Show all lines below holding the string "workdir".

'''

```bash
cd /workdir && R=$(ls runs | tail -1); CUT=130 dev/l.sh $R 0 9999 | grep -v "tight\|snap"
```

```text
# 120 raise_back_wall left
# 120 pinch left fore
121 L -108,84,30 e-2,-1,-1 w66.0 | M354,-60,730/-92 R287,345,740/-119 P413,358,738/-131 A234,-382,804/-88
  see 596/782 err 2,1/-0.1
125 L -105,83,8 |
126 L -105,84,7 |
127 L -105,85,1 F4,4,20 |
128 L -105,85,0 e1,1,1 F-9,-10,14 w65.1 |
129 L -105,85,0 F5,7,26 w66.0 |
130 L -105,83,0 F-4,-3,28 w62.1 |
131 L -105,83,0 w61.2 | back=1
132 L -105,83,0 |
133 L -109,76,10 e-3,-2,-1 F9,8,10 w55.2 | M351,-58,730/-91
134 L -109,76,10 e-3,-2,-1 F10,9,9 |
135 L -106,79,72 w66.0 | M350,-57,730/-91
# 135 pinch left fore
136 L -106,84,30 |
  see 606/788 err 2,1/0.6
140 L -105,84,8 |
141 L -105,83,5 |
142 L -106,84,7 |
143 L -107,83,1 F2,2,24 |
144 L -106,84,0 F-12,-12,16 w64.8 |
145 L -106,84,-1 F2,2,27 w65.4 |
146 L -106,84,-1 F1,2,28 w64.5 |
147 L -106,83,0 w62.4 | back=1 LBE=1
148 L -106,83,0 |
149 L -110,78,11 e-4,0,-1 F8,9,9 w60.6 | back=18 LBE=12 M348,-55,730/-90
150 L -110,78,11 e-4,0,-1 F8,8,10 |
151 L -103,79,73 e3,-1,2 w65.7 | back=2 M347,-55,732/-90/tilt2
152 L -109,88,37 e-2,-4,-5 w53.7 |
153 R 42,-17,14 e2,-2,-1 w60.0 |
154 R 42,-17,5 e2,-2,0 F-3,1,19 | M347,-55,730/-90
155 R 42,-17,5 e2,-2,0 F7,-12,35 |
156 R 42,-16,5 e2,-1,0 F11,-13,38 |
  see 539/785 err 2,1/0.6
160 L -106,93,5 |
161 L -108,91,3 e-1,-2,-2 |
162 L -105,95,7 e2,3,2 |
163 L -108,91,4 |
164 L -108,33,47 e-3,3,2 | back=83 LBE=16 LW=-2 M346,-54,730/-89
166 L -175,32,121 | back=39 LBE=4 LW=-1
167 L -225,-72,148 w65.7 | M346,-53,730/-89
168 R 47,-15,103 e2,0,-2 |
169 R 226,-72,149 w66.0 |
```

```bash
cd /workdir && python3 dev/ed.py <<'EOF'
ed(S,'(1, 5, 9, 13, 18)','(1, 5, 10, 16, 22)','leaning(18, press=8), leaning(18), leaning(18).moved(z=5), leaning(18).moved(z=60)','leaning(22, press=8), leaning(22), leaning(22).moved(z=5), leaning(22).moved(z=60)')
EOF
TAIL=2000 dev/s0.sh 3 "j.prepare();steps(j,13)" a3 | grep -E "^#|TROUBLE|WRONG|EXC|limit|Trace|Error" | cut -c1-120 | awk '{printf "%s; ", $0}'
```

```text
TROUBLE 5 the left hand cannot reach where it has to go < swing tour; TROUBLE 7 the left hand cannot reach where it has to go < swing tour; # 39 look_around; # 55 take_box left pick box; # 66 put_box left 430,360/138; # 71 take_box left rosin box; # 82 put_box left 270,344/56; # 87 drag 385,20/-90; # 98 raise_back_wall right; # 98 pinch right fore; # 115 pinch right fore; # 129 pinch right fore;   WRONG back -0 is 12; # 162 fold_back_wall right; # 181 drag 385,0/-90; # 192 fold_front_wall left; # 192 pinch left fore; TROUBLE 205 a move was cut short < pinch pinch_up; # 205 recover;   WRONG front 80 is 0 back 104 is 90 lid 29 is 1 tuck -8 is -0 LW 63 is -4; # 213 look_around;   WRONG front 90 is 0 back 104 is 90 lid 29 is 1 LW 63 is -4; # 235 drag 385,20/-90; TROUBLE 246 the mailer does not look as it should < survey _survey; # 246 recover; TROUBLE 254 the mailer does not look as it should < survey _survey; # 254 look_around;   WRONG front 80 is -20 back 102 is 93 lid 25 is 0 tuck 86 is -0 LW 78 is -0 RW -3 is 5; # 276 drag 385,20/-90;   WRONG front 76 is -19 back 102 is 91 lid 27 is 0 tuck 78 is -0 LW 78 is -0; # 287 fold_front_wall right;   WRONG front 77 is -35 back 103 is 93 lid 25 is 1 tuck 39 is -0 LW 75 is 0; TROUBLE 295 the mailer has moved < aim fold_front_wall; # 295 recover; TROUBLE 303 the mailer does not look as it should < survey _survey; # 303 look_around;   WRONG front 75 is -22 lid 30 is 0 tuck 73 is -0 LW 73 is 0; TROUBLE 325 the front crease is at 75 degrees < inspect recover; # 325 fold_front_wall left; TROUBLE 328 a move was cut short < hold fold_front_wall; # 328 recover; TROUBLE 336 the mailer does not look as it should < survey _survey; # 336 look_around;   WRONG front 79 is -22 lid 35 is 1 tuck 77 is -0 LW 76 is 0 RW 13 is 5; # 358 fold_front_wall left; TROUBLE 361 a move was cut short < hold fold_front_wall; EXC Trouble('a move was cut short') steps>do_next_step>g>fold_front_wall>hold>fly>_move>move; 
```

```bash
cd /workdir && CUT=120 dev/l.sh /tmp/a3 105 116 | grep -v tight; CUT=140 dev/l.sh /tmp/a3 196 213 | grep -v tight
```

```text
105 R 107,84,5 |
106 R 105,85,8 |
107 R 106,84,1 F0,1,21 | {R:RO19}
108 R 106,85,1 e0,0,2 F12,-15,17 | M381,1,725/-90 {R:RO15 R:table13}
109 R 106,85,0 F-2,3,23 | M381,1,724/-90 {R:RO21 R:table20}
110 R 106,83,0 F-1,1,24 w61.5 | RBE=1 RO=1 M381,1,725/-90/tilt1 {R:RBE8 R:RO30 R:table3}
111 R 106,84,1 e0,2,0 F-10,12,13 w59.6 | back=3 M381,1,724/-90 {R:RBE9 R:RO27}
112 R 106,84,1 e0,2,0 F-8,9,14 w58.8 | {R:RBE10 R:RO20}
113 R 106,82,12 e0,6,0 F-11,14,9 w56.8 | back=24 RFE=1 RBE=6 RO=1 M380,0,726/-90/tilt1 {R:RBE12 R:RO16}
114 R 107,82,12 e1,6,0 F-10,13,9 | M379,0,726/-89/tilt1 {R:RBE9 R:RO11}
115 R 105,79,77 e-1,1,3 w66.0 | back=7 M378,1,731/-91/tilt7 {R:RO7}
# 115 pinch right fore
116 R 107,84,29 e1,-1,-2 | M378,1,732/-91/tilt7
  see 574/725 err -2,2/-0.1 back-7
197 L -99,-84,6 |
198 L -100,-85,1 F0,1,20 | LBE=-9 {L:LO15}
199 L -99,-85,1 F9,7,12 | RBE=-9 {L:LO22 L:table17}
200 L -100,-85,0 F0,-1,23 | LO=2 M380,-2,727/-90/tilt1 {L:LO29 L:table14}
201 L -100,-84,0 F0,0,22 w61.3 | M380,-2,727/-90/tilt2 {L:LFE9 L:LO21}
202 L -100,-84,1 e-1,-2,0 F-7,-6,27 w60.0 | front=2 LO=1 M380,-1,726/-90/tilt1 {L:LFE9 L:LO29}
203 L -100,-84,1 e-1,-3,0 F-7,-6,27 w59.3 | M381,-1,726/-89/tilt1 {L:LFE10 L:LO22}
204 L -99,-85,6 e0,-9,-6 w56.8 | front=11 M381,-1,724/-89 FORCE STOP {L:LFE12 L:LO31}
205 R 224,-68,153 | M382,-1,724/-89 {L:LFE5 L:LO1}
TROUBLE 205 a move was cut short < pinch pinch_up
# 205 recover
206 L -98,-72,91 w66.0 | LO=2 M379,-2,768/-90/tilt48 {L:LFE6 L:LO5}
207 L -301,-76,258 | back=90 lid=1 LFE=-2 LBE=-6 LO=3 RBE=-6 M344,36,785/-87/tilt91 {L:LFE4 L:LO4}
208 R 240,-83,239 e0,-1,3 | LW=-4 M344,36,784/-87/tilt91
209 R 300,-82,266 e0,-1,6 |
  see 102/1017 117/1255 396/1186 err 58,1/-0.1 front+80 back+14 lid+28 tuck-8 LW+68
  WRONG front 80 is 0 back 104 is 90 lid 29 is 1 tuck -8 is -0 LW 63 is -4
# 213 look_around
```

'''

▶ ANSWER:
cd /workdir && R=$(ls runs | tail -1); CUT=130 dev/l.sh $R 0 9999 | grep -v "tight\|snap"
cd /workdir && python3 dev/ed.py <<'EOF'
cd /workdir && CUT=120 dev/l.sh /tmp/a3 105 116 | grep -v tight; CUT=140 dev/l.sh /tmp/a3 196 213 | grep -v tight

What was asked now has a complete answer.